А на деле... Дежурный полицейский был один на весь коридор длиною около ста метров. Когда мы замечали, что он удаляется от нас, в камере начинался тихий разговор. Если полицейский заходил в камеру, дежурный подавал команду «смирно». Все вставали, он осматривал камеру и молча уходил. Иногда спрашивал:
— Кто разговаривал?
Люди, конечно, молчали. Тогда он командовал:
— Ложись! Встань!
И так в течение получаса повторял раз сто. Потом шел в другую камеру.
В Березе не всегда и ночь была спокойной. Однажды после воскресного отдыха ночью во всех камерах раздались крики полицейских: «Смирно!» Все вскочили на ноги, и каждый стал перед своим матрацем. Команда: «Раздеваться наголо, ревизия». Все разделись. Снова команда: «В коридор, бегом марш!» А в коридоре по обе стороны стояли полицейские с палками. Они стали гонять людей и избивать. Так продолжалось около часа.

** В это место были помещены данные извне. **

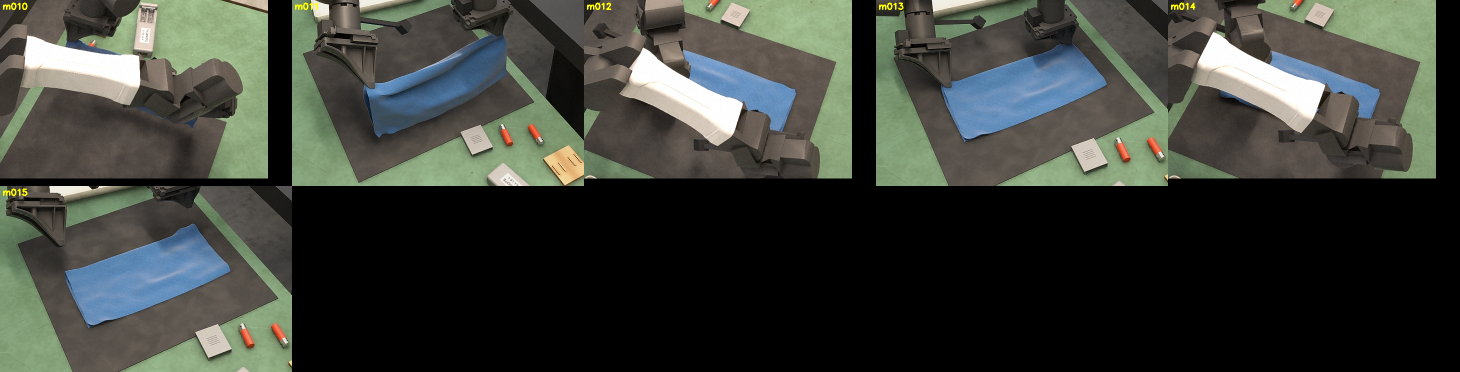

Обычно радостный для узников день освобождения из концлагеря был для меня самым тяжелым. Это случилось 1 ноября. Греффнер вызвал меня в канцелярию и приказал полицейским выдать мне мою одежду. Меня завели в подвал, и тут началось «переодевание». Марковский и Сивик подошли с двух сторон, и удары кулаков, а потом дубинок обрушились на мою голову. «Ну и бейте,— думал я,— черт с вами, не поддамся, не позволю, чтобы вы надо мной смеялись. Только бы устоять. Если упаду — будет худо: начнут колотить сапогами, тогда не встать».
Из левого уха пошла кровь. Заметил это Марковский, ударил по правому уху и говорит:
— Ты думаешь домой? Нет, в тюрьму отправим!
Меня вывели во двор, начались новые мучения.
Полицейские, встав друг против друга на расстоянии примерно 100—120 метров, посылали меня один к другому по команде «бегом марш, доложи!». Только подбегаю к одному, хочу доложить, он, не слушая меня, ударом дубинки отправляет бегом к другому.
Так мучили до вечера.
После ужина вернулись ко мне, Марковский сказал:
— Снимай туфли.
Я снял. Они положили меня поперек стола и стали бить по пяткам резиновыми палками. Я стиснул от боли зубы. Сколько меня били — не знаю. Помню только, что в тот же день меня снова отправили на станцию, а оттуда — в ковельскую тюрьму.